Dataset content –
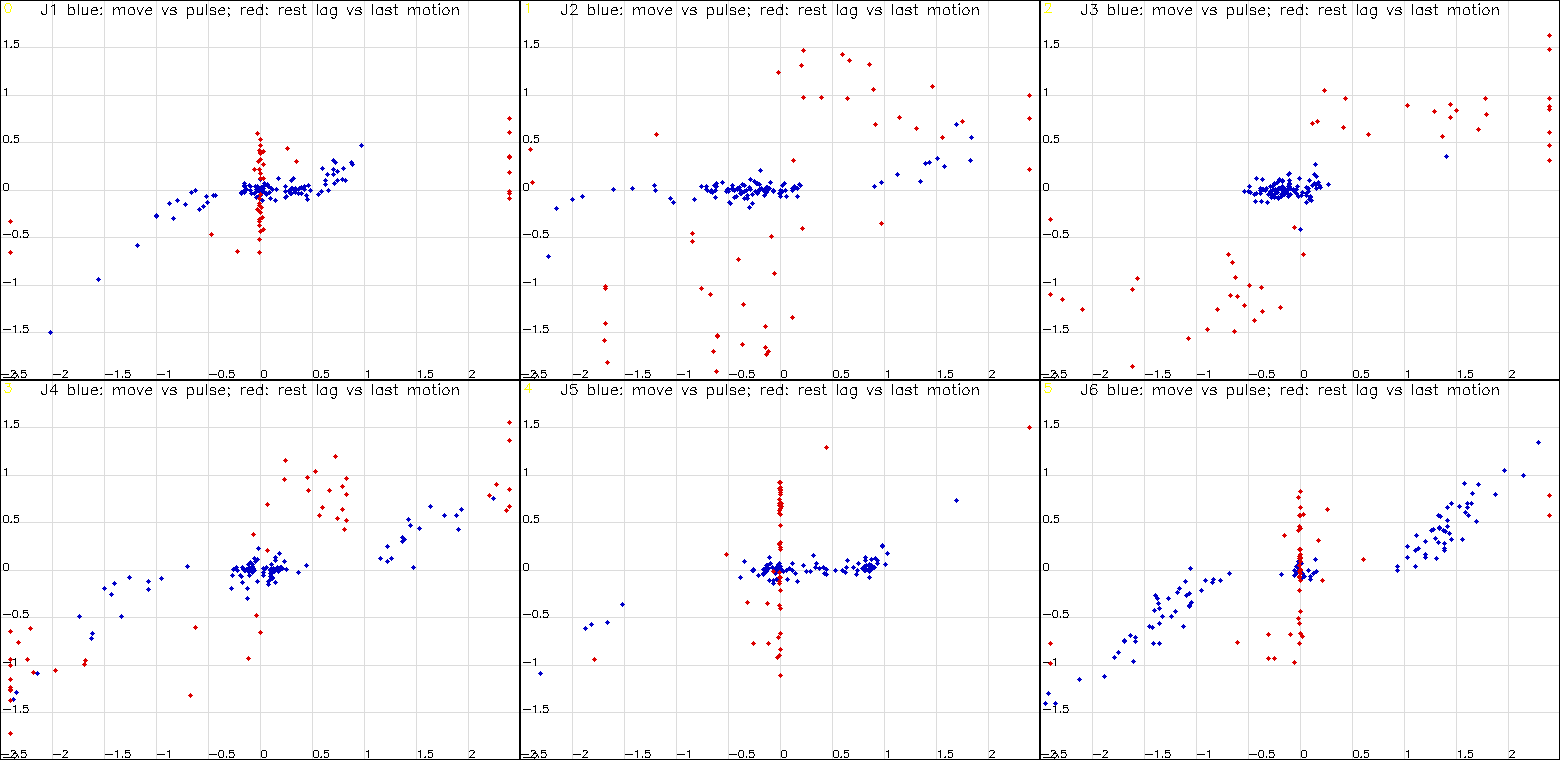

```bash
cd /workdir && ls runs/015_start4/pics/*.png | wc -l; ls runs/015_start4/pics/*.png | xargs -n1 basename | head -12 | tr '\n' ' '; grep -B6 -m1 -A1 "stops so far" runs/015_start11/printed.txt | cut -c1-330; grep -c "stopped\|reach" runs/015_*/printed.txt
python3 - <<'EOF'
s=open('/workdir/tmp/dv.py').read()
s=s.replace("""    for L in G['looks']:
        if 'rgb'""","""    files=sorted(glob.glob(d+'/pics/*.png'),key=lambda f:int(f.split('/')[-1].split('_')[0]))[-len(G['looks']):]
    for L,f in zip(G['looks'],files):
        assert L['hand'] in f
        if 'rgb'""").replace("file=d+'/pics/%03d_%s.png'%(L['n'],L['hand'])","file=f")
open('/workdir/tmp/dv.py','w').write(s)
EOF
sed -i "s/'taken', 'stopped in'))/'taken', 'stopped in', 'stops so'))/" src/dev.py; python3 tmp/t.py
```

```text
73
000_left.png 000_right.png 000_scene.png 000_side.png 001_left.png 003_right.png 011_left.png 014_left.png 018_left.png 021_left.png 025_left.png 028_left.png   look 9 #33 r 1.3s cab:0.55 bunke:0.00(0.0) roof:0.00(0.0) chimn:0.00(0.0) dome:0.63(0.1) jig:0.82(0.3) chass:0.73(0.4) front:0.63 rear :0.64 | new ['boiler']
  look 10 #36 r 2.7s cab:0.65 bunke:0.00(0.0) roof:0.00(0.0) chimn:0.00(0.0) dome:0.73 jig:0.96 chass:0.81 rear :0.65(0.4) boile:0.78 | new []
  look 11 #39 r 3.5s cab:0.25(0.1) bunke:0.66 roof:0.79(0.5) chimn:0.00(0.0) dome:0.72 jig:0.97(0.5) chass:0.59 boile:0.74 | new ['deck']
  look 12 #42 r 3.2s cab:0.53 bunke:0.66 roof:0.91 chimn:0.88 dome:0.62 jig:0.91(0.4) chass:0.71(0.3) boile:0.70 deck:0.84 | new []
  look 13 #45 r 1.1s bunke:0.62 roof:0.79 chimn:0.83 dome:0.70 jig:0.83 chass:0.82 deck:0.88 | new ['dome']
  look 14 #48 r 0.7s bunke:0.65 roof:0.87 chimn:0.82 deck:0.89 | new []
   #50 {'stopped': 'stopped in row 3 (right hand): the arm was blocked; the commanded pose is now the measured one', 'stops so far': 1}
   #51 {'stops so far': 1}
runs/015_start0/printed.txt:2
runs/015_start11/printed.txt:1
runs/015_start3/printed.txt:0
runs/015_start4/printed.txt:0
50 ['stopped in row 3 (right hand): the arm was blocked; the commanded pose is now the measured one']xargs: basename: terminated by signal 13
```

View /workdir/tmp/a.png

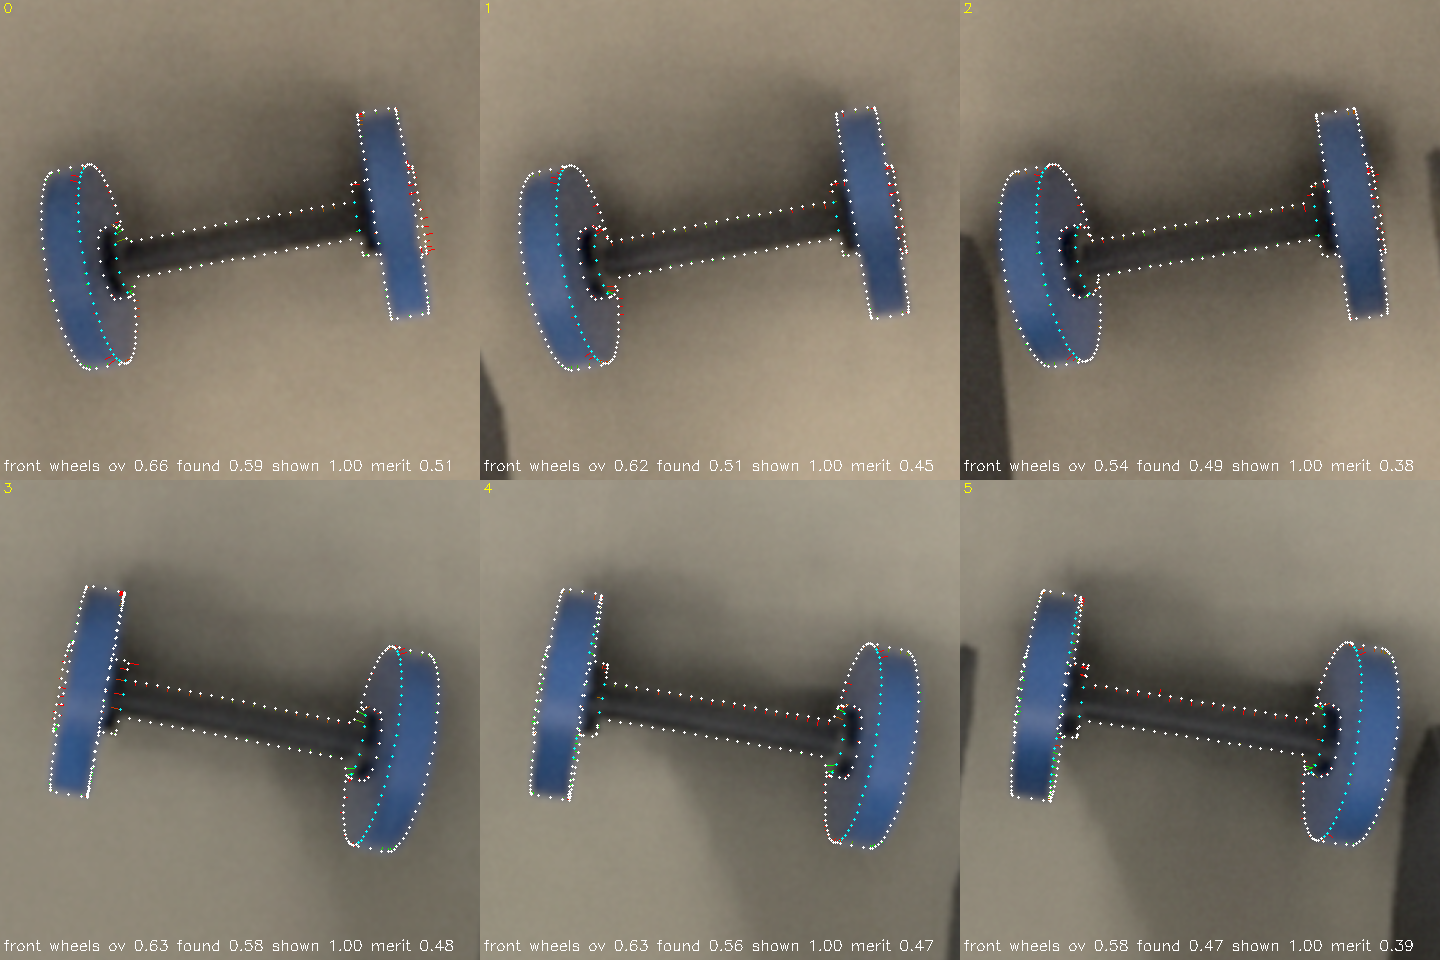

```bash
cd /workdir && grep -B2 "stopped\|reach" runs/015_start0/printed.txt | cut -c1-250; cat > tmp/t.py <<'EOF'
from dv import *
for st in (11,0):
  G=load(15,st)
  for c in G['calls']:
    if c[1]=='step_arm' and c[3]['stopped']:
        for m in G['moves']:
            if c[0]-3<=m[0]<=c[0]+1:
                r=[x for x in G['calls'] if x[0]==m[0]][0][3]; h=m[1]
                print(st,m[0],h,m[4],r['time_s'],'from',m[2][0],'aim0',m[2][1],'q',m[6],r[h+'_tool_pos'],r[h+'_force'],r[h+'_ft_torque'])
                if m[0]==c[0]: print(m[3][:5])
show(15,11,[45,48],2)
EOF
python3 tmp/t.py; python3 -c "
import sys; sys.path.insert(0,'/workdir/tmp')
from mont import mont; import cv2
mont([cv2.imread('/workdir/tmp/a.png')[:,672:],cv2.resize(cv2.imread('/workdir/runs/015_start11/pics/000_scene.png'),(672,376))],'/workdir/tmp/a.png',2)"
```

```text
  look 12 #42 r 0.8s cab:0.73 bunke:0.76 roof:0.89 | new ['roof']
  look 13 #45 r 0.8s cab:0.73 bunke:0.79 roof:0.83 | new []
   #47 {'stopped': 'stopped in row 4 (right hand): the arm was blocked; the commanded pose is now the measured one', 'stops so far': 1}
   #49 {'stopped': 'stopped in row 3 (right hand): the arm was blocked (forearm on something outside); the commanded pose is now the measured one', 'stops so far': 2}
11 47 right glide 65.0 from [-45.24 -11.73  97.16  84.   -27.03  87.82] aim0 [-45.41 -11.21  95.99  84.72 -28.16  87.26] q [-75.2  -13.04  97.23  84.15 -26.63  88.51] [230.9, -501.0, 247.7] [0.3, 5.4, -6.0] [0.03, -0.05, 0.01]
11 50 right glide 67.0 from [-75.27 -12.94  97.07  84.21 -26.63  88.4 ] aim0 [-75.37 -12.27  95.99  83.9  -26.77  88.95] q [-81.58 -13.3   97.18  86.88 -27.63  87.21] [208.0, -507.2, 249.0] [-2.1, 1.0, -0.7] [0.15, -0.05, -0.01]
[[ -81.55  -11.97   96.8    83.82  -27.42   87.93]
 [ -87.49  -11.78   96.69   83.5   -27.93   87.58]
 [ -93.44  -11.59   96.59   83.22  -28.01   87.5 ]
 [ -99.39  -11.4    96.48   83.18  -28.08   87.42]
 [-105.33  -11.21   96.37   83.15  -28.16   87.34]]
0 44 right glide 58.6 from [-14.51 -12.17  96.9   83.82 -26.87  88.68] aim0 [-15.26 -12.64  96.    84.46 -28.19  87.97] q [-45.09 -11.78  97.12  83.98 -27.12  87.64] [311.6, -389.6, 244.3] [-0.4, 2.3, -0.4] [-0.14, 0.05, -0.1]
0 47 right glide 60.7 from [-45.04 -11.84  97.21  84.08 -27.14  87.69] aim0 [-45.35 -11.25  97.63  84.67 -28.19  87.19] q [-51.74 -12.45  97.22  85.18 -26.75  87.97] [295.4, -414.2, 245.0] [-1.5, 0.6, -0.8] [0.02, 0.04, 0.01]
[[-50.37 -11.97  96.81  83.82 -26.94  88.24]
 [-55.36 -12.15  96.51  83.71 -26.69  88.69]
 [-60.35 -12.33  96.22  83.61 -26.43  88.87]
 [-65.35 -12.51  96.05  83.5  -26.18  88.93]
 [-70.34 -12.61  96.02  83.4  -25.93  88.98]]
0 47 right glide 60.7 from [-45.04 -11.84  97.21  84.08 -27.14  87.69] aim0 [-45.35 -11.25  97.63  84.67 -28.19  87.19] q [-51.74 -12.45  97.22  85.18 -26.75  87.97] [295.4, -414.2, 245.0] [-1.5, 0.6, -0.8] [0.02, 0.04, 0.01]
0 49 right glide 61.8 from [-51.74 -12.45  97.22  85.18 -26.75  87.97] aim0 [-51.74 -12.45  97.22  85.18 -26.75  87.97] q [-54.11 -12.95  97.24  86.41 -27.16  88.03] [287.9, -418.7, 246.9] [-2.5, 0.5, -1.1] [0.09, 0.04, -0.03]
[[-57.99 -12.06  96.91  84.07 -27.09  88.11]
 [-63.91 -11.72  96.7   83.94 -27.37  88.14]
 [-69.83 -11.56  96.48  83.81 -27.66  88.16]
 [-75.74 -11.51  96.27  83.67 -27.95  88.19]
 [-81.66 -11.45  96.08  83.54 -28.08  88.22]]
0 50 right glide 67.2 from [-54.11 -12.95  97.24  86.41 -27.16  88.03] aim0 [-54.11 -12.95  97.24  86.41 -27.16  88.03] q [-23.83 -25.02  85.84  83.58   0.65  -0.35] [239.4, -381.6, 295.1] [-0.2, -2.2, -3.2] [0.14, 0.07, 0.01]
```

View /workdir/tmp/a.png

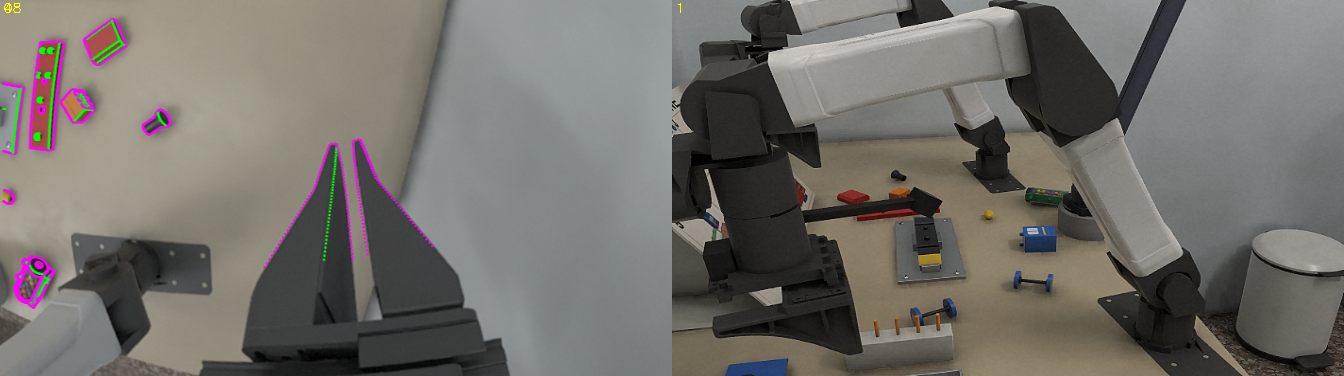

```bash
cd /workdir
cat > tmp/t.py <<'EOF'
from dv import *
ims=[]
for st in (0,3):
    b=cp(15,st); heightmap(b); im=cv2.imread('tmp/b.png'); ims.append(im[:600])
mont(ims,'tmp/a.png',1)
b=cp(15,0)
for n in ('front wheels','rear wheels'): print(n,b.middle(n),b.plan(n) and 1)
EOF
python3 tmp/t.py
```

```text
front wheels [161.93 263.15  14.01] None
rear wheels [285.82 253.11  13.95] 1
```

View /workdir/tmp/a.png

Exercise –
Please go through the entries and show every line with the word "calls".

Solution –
  for c in G['calls']:
                r=[x for x in G['calls'] if x[0]==m[0]][0][3]; h=m[1]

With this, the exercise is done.